Он вытащил из-под полы пальто плотный кирпичик, обёрнутый в нездешнюю по виду
горчичного цвета бумагу и добавил на английском языке с какой-то загадочной интонацией:
«Любимой учительнице от её верного ученика». Только не разворачивайте сейчас – пусть это
будет для вас сюрпризом!»
Галантно передавая книгу правой рукой, левой он аккуратно взял её кисть с длинными,
«фортепианными» пальцами и, церемонно поднося к своим губам, слегка поцеловал их в
полупоклоне, отчего сходство с образом идальго ещё усилилось.
Она, по-прежнему внутренне томясь и удивляясь чему-то, сказала тоном взрослой
светской женщины:
– Фазиль, вы меня просто сражаете наповал своими европейскими манерами. Вы точно
посетили Стокгольм, а не, скажем, Париж или Варшаву? Руки женщинам целуют поляки.
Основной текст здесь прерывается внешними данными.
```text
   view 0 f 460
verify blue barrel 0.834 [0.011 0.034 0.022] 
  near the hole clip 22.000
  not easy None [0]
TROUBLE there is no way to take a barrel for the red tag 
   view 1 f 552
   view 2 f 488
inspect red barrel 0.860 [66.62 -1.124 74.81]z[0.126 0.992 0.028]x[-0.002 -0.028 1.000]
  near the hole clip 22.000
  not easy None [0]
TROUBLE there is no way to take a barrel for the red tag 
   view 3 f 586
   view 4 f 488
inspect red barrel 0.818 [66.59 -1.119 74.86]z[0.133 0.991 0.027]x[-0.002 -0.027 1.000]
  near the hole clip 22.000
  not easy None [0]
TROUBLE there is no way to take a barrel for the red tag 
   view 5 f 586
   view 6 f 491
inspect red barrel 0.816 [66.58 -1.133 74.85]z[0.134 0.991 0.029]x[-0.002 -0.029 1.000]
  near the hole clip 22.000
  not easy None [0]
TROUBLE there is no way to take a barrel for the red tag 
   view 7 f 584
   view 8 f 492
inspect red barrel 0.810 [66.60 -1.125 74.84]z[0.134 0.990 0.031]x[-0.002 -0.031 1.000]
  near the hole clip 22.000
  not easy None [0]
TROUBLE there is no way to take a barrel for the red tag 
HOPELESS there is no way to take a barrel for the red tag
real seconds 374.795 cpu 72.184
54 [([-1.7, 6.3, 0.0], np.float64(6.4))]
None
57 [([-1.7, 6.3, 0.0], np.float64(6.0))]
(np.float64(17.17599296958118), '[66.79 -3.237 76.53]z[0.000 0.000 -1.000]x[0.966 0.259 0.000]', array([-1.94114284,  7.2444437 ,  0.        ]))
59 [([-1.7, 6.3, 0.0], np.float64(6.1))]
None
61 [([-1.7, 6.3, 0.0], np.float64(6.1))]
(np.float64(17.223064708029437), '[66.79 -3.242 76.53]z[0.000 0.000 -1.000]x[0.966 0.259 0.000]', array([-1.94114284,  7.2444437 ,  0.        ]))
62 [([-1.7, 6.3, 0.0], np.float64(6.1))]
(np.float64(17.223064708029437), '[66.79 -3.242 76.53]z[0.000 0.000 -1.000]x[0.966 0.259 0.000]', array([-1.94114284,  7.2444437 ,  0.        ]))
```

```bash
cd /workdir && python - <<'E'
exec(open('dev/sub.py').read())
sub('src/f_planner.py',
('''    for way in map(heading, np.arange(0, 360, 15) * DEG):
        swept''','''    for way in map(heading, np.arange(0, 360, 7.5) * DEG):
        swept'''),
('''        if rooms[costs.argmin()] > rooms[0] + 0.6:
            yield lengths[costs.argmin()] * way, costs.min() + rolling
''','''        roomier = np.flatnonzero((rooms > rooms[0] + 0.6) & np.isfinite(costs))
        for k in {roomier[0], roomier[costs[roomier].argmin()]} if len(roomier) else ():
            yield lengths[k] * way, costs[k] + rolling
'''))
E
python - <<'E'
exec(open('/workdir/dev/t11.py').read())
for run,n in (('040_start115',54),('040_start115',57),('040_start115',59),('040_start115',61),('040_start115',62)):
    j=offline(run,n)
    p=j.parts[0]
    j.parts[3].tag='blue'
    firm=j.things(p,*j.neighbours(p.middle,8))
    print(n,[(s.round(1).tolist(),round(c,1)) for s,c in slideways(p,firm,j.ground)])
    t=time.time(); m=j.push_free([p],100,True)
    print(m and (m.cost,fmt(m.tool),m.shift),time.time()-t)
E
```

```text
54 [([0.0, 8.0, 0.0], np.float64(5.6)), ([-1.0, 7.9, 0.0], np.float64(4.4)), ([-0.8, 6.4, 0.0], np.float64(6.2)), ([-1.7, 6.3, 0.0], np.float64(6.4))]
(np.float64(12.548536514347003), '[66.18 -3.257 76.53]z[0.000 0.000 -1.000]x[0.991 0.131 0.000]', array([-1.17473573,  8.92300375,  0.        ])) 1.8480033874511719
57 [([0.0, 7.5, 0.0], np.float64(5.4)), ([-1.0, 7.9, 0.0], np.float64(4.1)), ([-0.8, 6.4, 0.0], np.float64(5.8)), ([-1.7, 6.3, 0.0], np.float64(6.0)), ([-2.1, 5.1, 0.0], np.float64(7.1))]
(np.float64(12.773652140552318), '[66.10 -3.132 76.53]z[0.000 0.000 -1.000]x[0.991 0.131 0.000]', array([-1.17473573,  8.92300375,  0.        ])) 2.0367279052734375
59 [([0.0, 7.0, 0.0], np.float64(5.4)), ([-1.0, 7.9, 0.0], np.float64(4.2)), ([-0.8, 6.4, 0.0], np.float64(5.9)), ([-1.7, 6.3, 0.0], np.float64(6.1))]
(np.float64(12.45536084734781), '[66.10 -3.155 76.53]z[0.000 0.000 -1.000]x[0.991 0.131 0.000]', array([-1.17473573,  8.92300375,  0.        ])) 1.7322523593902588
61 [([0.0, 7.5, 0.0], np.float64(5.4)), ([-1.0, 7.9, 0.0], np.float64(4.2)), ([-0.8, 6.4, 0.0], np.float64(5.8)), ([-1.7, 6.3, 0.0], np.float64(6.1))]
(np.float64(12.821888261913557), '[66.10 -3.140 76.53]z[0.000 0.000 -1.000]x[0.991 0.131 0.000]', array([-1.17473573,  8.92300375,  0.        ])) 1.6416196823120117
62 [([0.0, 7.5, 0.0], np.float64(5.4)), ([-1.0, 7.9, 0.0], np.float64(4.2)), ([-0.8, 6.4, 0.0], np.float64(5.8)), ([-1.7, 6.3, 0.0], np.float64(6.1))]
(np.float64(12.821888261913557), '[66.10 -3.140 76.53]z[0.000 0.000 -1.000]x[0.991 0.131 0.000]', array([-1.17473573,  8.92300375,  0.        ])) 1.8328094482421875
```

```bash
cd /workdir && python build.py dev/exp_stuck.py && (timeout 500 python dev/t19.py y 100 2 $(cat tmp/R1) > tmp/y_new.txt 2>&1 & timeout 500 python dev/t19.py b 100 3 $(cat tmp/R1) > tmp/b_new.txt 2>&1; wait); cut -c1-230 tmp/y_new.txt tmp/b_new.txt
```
– Светским женщинам руки будут целовать не только шведы, но даже и немцы, – радостно
отозвался он и с проворностью юного пажа ринулся к её пальто, которое свешивалось со спинки
стула. Роскошным, избыточно широким жестом он распахнул полы её пальто, и Валентина,
повинуясь этому жесту и невольно стараясь выглядеть стройнее, чем была за секунду до этого,
вытянула поочерёдно руки, движением светской дамы, без усилий попадая в рукава. Он
заботливо поправил на ней одеяние и, продолжая это движение, легко, как куклу, повернул к
себе.
Всё произошло быстро, на опережение мыслей и чувств – через мимолётное касание
руками её красиво подстриженных волос до нежного, какого-то птичьего касания губ. Он без
усилий привлек её к себе и стал с мальчишеской страстью целовать её лицо, закрывая поцелуями
её глаза и нежно зарываясь ладонями в волосы. Она ошеломлённо молчала, боясь открыть глаза
и цепенея от неожиданности происходящего. В мозгу снова замаячил образ юного влюбчивого
идальго в непомерно длинном стильном пальто и сеньоры, на тенистой авениде где-то в
Гвадалахаре благосклонно внимающей его таким жадным, ненасытным юношеским ласкам. Боясь
прервать это волшебство, она больше из чувства долга шепнула ему: «Вы с ума сошли! Что вы
делаете?» Он распахнул пальто и прижал Валентину к себе, отчего её груди под свитером
напряглись. Она знала, что его нужно бы оттолкнуть. Здравый смысл требовал разыграть
негодование, возмущение, может быть, даже дать ему пощёчину. И уж, конечно, решительно
вырваться из его объятий… Но какое-то десятое чувство несколько отстранённого любопытства и
острое ощущение опасного приключения не давали ей это сделать. И Валентина, вопреки
здравому смыслу, прижималась к нему ещё теснее.
Она боялась открыть глаза, понимая, что тогда эта сумасшедшая магия сразу же кончится,
и, как бы глядя на себя и на него со стороны мысленным взором, продолжала шептать ему
дежурные фразы: «Это же безумие! Я же замужем! А вы, вы просто мальчишка! А я…»
У неё не хватило духу произнести что-нибудь типа «вам в матери гожусь». Он продолжал
целовать её, шепча что-то несвязное и при этом называя на вы, отчего она вновь и вновь
чувствовала себя донной, сеньорой. Именно это «вы» и эти поцелуи стали возбуждать её не на
шутку. Она испугалась своих ощущений и совсем уже решила вырваться, но в этот момент он
наконец прильнул к её губам, и ощущения понеслись вскачь, как лошади по обрыву, и она
ответила на его долгий, страстный поцелуй, обхватывая двумя руками его голову, отчего его
британская клетчатая кепка упала куда-то вниз, в пропасть.